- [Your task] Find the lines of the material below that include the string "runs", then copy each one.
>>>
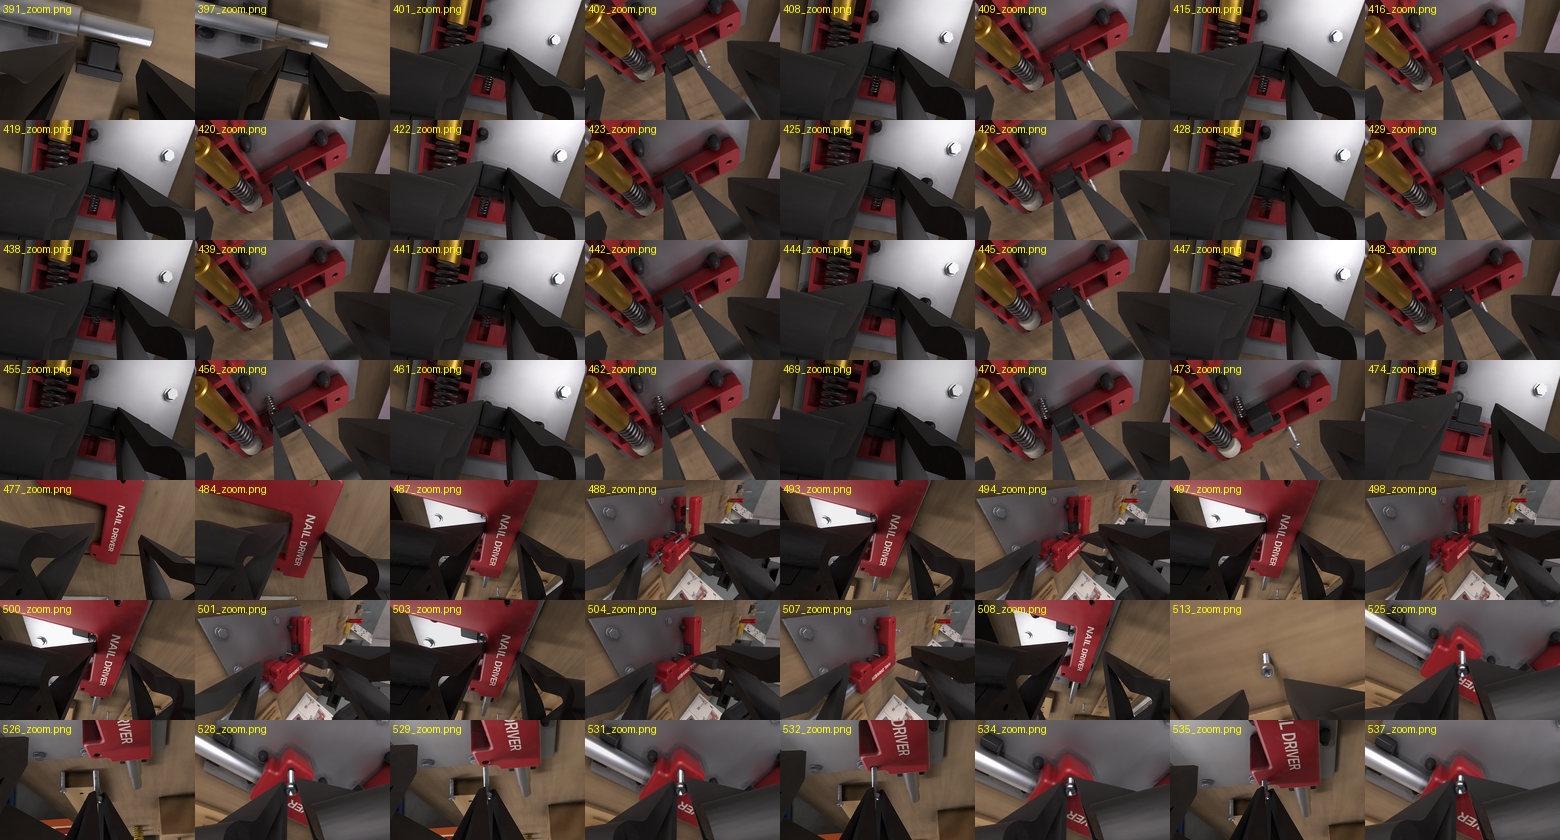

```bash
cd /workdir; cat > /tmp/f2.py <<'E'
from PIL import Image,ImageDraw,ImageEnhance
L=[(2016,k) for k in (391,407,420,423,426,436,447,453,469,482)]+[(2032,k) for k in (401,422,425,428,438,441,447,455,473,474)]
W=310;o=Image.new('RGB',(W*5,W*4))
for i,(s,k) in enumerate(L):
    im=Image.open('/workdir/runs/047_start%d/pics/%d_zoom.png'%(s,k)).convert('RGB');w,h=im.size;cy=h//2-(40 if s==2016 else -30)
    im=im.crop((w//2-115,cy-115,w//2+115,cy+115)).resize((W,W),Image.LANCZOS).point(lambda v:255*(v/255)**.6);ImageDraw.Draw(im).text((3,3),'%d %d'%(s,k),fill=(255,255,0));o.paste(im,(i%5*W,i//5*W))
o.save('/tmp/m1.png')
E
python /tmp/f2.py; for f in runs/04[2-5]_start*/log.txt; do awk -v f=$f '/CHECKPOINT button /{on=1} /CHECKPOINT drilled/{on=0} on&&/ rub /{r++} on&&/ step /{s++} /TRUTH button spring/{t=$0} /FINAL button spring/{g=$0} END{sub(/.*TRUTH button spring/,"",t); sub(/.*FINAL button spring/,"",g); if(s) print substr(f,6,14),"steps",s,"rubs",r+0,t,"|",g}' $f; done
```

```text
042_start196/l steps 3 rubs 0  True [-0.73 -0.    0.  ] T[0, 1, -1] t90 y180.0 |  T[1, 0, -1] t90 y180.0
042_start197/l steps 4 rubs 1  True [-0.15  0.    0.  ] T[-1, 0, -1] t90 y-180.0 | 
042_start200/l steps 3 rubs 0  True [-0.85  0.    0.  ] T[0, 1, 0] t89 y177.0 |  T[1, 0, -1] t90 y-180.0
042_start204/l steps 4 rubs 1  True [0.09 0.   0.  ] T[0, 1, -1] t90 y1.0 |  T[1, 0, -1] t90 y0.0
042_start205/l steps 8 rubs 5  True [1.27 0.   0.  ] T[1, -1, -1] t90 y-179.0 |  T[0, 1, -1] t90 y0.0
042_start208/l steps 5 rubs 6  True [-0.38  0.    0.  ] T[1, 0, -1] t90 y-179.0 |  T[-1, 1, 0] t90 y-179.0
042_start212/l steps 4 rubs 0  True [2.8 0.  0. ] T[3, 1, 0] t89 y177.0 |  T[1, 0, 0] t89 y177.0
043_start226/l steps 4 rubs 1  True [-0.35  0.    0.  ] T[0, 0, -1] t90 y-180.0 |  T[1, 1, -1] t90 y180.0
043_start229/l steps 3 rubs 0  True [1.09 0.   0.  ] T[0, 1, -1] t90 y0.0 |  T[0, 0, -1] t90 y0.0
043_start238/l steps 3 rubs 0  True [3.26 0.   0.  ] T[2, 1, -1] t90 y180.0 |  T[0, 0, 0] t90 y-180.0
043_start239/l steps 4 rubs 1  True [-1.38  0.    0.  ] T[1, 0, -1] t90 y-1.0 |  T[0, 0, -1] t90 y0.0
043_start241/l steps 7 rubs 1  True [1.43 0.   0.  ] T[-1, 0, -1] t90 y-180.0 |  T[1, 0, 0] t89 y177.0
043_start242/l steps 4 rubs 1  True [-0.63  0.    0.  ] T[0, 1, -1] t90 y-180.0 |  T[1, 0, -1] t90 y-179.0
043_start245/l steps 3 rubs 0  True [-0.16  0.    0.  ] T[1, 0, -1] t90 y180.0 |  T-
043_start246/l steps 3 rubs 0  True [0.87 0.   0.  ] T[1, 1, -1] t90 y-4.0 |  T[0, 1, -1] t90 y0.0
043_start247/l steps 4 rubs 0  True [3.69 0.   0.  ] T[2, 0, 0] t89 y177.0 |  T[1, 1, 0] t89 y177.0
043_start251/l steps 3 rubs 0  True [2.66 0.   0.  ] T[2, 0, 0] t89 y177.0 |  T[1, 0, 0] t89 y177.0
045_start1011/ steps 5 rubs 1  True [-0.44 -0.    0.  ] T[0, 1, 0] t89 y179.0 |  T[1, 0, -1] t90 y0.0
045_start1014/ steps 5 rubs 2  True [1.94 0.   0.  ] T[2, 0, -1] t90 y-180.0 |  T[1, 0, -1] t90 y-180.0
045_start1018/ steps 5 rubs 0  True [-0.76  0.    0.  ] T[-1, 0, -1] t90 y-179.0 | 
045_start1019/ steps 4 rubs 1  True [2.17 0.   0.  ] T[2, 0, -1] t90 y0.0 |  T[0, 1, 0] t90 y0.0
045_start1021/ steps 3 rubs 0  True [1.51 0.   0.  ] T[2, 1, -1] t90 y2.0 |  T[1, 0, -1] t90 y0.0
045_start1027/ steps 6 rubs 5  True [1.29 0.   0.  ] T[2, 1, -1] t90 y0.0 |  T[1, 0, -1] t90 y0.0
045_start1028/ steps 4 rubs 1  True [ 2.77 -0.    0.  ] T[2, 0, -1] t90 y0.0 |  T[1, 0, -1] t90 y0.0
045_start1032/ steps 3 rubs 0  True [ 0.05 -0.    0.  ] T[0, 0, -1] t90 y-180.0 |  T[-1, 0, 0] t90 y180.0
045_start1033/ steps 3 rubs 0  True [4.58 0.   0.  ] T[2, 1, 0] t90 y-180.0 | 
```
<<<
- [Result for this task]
    im=Image.open('/workdir/runs/047_start%d/pics/%d_zoom.png'%(s,k)).convert('RGB');w,h=im.size;cy=h//2-(40 if s==2016 else -30)
python /tmp/f2.py; for f in runs/04[2-5]_start*/log.txt; do awk -v f=$f '/CHECKPOINT button /{on=1} /CHECKPOINT drilled/{on=0} on&&/ rub /{r++} on&&/ step /{s++} /TRUTH button spring/{t=$0} /FINAL button spring/{g=$0} END{sub(/.*TRUTH button spring/,"",t); sub(/.*FINAL button spring/,"",g); if(s) print substr(f,6,14),"steps",s,"rubs",r+0,t,"|",g}' $f; done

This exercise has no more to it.